The admission comes as the government unveils a new public body to take over the financial burden of the clean-up programme, currently estimated at nearly 48bn.

That figure is about 6bn higher than previous estimates - and officials admit the cost could increase further as more work is uncovered.

Environmental groups have accused ministers of punishing taxpayers for past mismanagement.

'Cost effective'

Friends of the Earth is calling for a National Audit Office inquiry into the handling of the nuclear industry by the Department of Trade and Industry.

In a White Paper published on Thursday, the government unveiled plans for a new authority, the Liabilities Management Authority (LMA), to take over the cost of dealing safely with the legacy of the UK's early civil nuclear programme.

Under the new arrangements, the Sellafield nuclear reprocessing complex and other ageing facilities will be transferred to the LMA from British Nuclear Fuels Limited (BNFL), which will operate the sites under contract.

The move is designed to free BNFL up for part-privatisation in two years.

The LMA's remit will be to ensure that the clean up is carried out "safely, securely, cost effectively and in ways which will protect the environment".

Effectively bankrupt

Energy minister Brian Wilson said: "The LMA will have strategic management control of clean-up across the UK, based on high safety, security and environmental standards, while maximising value for money for the taxpayer."

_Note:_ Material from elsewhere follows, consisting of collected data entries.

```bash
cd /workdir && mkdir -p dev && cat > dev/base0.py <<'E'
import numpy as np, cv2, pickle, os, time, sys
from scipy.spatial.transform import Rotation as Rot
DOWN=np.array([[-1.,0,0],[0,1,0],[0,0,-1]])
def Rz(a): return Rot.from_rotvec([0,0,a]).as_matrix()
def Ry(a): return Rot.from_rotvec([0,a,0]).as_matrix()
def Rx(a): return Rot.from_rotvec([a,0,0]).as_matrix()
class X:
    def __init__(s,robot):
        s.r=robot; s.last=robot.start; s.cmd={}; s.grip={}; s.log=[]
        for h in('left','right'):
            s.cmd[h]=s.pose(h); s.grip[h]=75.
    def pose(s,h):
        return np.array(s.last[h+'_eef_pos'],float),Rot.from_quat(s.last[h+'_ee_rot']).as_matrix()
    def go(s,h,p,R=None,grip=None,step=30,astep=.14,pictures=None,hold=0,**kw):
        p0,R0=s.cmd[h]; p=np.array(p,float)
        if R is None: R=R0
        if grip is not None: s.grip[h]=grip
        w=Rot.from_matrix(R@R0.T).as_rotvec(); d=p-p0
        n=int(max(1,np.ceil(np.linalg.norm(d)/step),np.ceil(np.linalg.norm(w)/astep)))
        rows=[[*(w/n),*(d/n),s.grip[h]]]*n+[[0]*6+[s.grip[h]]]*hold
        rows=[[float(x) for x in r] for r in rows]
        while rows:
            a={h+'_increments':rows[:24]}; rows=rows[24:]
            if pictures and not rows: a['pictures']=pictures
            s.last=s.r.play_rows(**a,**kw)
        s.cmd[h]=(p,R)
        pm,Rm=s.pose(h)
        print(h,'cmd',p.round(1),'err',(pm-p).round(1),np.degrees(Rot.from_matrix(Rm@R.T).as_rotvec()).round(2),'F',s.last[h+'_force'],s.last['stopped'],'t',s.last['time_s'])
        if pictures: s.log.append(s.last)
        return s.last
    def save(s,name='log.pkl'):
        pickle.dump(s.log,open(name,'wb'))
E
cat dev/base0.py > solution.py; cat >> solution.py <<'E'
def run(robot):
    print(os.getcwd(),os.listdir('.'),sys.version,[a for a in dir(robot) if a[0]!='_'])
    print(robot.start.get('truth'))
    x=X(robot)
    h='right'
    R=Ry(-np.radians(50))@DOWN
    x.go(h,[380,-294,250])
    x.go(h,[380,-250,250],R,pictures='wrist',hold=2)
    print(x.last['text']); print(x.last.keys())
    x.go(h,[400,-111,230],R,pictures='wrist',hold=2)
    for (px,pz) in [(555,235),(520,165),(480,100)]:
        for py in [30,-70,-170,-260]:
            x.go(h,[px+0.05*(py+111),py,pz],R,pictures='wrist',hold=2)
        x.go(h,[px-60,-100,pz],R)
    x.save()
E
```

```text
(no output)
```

The huge liabilities of cleaning up the radioactive waste which has accumulated over 50 years has left BNFL effectively bankrupt, it emerged last year.

BNFL's nuclear reprocessing plant at Sellafield
BNFL is effectively bankrupt
The proposals unveiled on Thursday mean that, free of most of its liabilities, BNFL can concentrate on its business operations: nuclear fuel manufacture, fuel reprocessing, clean-up and Magnox generation.

The government had hoped to raise up to 1.5bn by selling off up to 49% of the company.

BNFL is one of the world's biggest suppliers of nuclear services and has an annual turnover of about 2bn.

Nearly half of this comes from fuel manufacture and reactor servicing, which have emerged unscathed from the safety expectations.

Public responsibility

About one-quarter of the company's work involves the operation of Magnox nuclear power stations in the UK.

The government denies accusations by environmental groups that the taxpayer will pay the price for past mistakes in the running of BNFL.

Ministers say nuclear clean-up has always been a public responsibility.

And they say the change will give the taxpayer better value for money by opening it up to competition.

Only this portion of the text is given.